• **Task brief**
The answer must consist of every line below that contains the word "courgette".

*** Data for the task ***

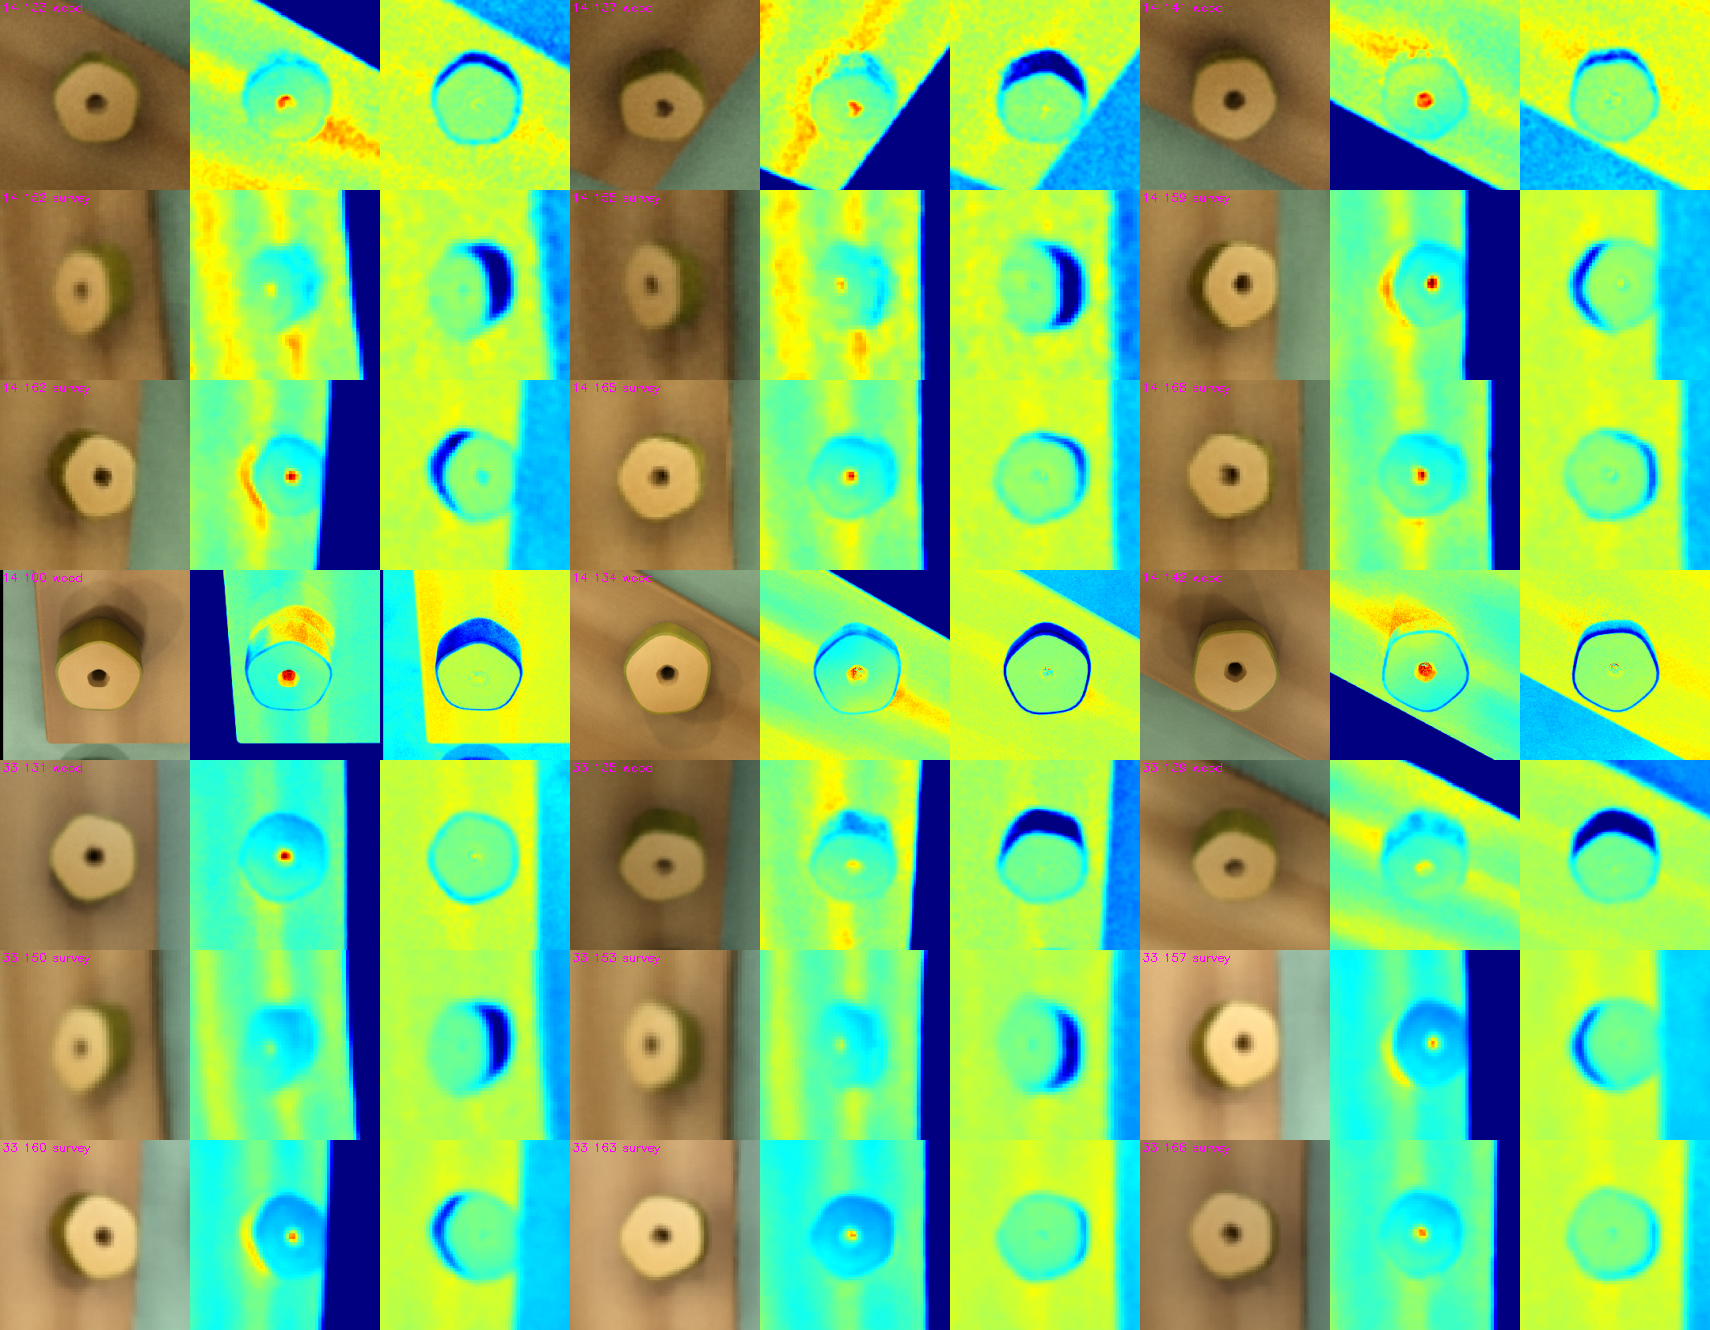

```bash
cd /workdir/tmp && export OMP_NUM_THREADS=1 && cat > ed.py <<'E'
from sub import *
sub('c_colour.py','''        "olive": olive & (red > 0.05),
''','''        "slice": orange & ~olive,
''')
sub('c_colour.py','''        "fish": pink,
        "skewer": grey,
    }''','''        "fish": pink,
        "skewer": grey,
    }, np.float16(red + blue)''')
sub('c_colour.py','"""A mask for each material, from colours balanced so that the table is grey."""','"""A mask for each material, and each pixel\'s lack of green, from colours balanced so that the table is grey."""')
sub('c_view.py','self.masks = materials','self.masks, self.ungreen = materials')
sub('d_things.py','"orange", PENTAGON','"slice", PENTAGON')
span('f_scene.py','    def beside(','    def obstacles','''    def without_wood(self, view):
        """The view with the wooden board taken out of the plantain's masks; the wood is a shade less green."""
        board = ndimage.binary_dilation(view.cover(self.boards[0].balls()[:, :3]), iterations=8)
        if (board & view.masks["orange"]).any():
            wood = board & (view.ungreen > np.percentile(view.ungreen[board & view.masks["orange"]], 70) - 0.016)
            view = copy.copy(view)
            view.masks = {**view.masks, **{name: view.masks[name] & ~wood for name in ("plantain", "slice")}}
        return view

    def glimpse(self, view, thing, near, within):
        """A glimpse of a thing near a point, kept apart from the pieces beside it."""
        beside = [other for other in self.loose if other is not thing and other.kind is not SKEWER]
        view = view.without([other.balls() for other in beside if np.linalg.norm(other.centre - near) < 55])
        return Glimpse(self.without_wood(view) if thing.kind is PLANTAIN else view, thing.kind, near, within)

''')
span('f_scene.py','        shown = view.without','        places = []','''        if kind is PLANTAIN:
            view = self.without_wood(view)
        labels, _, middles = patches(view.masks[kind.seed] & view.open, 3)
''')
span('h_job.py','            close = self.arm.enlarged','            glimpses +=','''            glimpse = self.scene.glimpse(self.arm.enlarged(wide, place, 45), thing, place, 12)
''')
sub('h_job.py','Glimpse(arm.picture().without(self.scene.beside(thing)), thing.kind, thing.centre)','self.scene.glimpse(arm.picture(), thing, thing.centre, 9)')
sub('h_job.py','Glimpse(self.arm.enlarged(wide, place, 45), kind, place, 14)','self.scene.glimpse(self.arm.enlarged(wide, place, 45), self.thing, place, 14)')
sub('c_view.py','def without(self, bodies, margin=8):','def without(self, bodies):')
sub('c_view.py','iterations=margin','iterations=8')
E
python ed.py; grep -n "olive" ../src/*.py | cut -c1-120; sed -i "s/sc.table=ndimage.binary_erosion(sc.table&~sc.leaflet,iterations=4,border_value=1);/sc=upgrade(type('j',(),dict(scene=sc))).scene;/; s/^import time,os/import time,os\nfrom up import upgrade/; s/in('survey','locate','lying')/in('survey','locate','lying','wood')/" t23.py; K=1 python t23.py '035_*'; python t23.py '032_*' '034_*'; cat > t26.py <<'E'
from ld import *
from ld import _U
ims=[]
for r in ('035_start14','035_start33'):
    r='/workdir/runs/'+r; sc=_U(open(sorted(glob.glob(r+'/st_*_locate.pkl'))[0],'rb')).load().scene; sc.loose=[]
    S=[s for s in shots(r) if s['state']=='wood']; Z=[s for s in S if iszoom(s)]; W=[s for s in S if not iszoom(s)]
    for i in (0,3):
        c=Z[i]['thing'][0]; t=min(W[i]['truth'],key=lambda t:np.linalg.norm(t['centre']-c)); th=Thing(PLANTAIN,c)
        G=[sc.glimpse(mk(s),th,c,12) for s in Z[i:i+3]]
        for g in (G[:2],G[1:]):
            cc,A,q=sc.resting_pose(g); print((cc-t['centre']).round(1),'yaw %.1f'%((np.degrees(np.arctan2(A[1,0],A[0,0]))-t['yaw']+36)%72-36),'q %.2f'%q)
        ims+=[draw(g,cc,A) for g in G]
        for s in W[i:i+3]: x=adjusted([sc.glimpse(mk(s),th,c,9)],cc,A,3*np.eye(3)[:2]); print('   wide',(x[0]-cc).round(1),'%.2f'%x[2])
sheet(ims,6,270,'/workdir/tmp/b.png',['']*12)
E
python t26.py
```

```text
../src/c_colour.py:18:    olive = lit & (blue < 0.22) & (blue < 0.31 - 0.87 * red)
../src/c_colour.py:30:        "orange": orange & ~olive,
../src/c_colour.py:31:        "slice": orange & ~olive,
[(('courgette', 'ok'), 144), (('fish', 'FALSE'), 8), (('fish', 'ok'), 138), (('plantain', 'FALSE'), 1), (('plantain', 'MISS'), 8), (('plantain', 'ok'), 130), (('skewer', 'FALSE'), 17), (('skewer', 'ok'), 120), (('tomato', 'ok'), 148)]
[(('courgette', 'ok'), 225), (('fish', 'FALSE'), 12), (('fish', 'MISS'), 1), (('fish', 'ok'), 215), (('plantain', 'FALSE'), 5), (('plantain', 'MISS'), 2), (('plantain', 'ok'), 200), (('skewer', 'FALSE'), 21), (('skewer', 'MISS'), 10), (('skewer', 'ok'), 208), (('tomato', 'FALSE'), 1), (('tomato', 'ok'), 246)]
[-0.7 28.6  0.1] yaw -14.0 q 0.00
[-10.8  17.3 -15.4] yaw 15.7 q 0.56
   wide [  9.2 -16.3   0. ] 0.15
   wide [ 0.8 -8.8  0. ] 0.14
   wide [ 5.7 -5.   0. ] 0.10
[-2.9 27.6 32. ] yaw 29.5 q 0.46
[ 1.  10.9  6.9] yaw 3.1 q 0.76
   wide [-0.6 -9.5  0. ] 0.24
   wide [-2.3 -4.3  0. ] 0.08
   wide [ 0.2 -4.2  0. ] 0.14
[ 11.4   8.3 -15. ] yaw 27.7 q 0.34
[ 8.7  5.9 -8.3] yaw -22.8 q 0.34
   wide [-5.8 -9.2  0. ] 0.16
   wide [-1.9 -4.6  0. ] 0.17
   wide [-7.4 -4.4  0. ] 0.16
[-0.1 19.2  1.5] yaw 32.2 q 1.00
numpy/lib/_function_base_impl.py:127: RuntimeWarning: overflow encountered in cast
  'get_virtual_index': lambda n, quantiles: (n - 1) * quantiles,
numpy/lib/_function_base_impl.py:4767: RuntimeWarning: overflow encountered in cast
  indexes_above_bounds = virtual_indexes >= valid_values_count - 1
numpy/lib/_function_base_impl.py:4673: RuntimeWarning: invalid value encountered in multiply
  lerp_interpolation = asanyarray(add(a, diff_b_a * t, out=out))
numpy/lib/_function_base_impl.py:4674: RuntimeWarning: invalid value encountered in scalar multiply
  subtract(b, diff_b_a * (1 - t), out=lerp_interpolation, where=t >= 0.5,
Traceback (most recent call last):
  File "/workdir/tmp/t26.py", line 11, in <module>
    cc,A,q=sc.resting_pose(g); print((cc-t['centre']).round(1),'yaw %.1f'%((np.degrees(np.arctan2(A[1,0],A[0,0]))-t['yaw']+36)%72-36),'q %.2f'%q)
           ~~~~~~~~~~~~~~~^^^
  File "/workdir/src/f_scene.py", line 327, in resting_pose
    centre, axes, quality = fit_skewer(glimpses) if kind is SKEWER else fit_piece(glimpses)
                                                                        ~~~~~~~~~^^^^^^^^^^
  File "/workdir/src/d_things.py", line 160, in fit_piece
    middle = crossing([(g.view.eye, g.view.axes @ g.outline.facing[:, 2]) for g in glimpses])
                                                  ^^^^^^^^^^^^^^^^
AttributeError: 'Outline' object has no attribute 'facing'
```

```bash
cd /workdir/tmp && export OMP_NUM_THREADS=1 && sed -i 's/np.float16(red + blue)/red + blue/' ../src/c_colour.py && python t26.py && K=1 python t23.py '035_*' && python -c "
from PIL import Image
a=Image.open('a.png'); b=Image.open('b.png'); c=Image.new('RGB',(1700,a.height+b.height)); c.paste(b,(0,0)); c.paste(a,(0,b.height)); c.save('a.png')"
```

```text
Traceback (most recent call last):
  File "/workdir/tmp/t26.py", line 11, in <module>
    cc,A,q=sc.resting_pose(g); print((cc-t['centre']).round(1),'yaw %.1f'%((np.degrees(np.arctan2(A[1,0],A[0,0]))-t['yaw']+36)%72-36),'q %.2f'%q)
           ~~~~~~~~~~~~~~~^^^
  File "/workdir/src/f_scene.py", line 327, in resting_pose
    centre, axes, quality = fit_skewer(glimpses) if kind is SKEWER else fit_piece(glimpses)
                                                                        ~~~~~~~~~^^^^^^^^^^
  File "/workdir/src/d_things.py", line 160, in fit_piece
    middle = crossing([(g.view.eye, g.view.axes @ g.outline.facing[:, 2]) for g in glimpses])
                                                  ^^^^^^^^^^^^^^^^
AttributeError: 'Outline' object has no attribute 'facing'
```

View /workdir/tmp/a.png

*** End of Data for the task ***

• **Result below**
[(('courgette', 'ok'), 144), (('fish', 'FALSE'), 8), (('fish', 'ok'), 138), (('plantain', 'FALSE'), 1), (('plantain', 'MISS'), 8), (('plantain', 'ok'), 130), (('skewer', 'FALSE'), 17), (('skewer', 'ok'), 120), (('tomato', 'ok'), 148)]
[(('courgette', 'ok'), 225), (('fish', 'FALSE'), 12), (('fish', 'MISS'), 1), (('fish', 'ok'), 215), (('plantain', 'FALSE'), 5), (('plantain', 'MISS'), 2), (('plantain', 'ok'), 200), (('skewer', 'FALSE'), 21), (('skewer', 'MISS'), 10), (('skewer', 'ok'), 208), (('tomato', 'FALSE'), 1), (('tomato', 'ok'), 246)]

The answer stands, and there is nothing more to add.